Jon Stevenson

Personal information
- Full name: Jonathan Stevenson
- Date of birth: 13 October 1982 (age 42)
- Place of birth: Leicester, England
- Position(s): Forward

Team information
- Current team: Melton Town (player-manager)

Senior career*
- Years: Team / Apps / (Gls)
- 2000–2003: Leicester City / 12 / (2)
- 2003–2004: Swindon Town / 5 / (0)
- 2004–2005: Cambridge City / 23 / (7)
- 2005–2006: Alfreton Town / 35 / (11)
- 2006–2007: Tamworth / 26 / (1)
- 2007: Hinckley United / 6 / (2)
- 2007–2008: Boston United / 33 / (9)
- 2008: Corby Town / 11 / (0)
- 2008: Quorn / 1 / (1)
- 2008–2009: Halesowen Town / 1 / (0)
- 2009–2010: Rothwell Town
- 2010: Hinckley United
- 2010–2011: Thurmaston Town
- 2011–2015: Oadby Town / 71 / (53)
- 2015: Shepshed Dynamo
- 2016–2017: AFC Rushden & Diamonds / 20 / (5)
- 2017–2018: Gresley
- 2018: Oadby Town
- 2018–: Melton Town

Managerial career
- 2018–: Melton Town

= Jon Stevenson =

English footballer (born 1982)

Jonathan Stevenson (born 13 October 1982) is an English football player-manager of side Melton Town. as a player, he plays as a forward.

==Playing career==
Born in Leicester, Leicestershire, Stevenson started his career with home town side Leicester City as a trainee. Stevenson did not start a game for the club, making only 12 appearances in the league, all coming on as a substitute. His debut came against West Ham United in a FA Premier League match on 12 January 2002. He went on to score only two goals for the club; one against Aston Villa in a 2–2 draw, and the solitary goal in a 6–1 defeat at the hands of Ipswich Town.

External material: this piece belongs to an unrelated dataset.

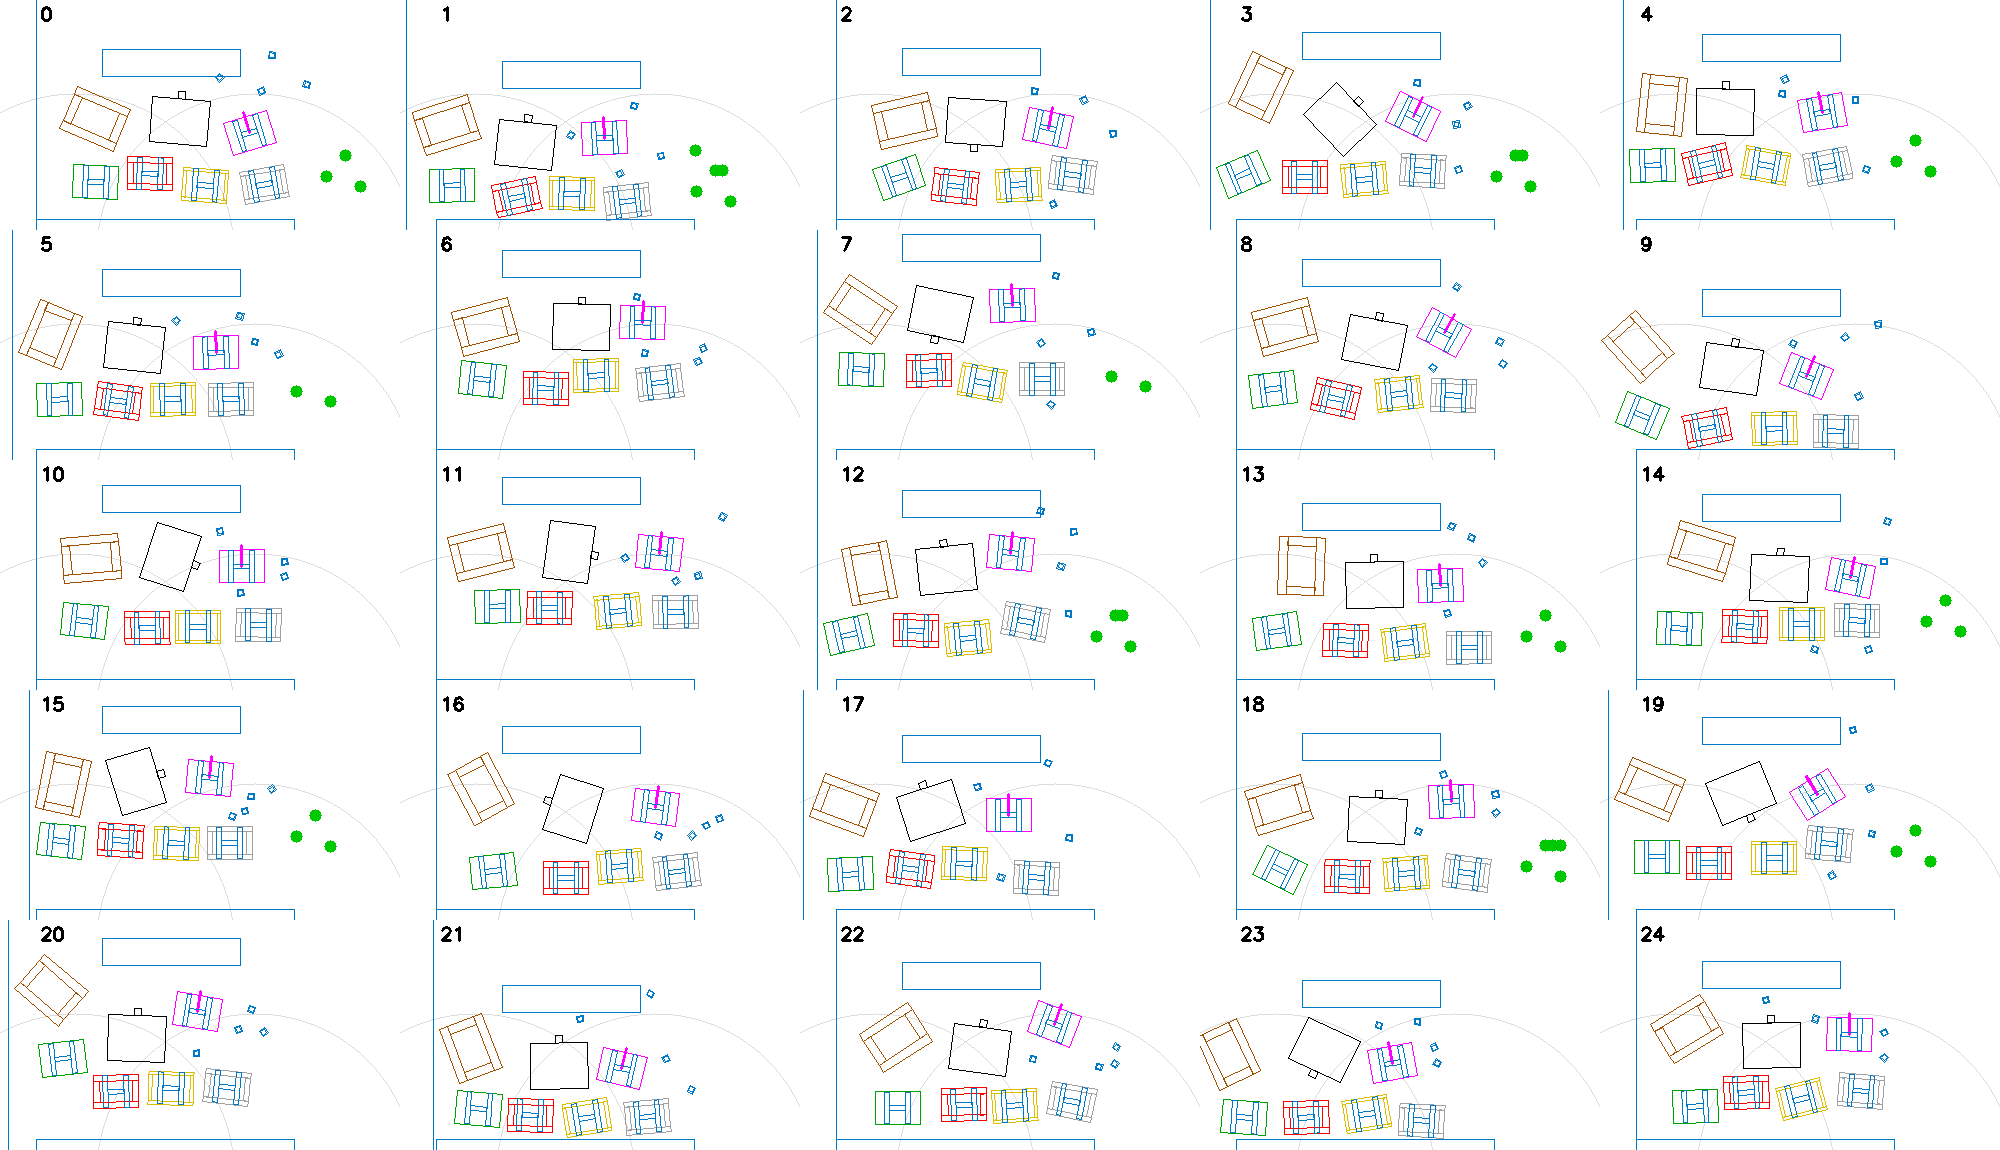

After being released by Leicester City in June 2003, he was snapped up by Swindon Town. At Swindon he made just eight appearances, four as a substitute.

After failing to make his mark, Stevenson was signed by Cambridge City before moving on to Conference North club Alfreton Town.

After a year at Alfreton, Stevenson joined Tamworth, where he signed a 12-month deal on 18 May 2006.

On 28 June 2007, local newspaper the Tamworth Herald confirmed that Tamworth manager Gary Mills had said that Stevenson had not been offered a new deal at the club and was unlikely to receive one. Stevenson had a trial with Conference North side Hinckley United and signed for the club in July 2007.

It was confirmed on 14 September 2007 that Stevenson had left Hinckley for Conference North rivals Boston United. Stevenson began his tenure at Boston by scoring in all his first three matches. However, he departed at the end of the season.

Between 2008 and 2011. Stevenson then spent time playing for teams across the Midlands region, including Corby Town in Northamptonshire, Quorn, Halesowen Town in the West Midlands, Rothwell Town, Hinckley United and Thurmaston Town.

Between 2011 and 2015, Stevenson played for South Leicestershire side Oadby Town.

==Managerial career==
===Melton Town===
Stevenson, along with Tom Manship were named as player managers for Melton Town on 17 May 2018.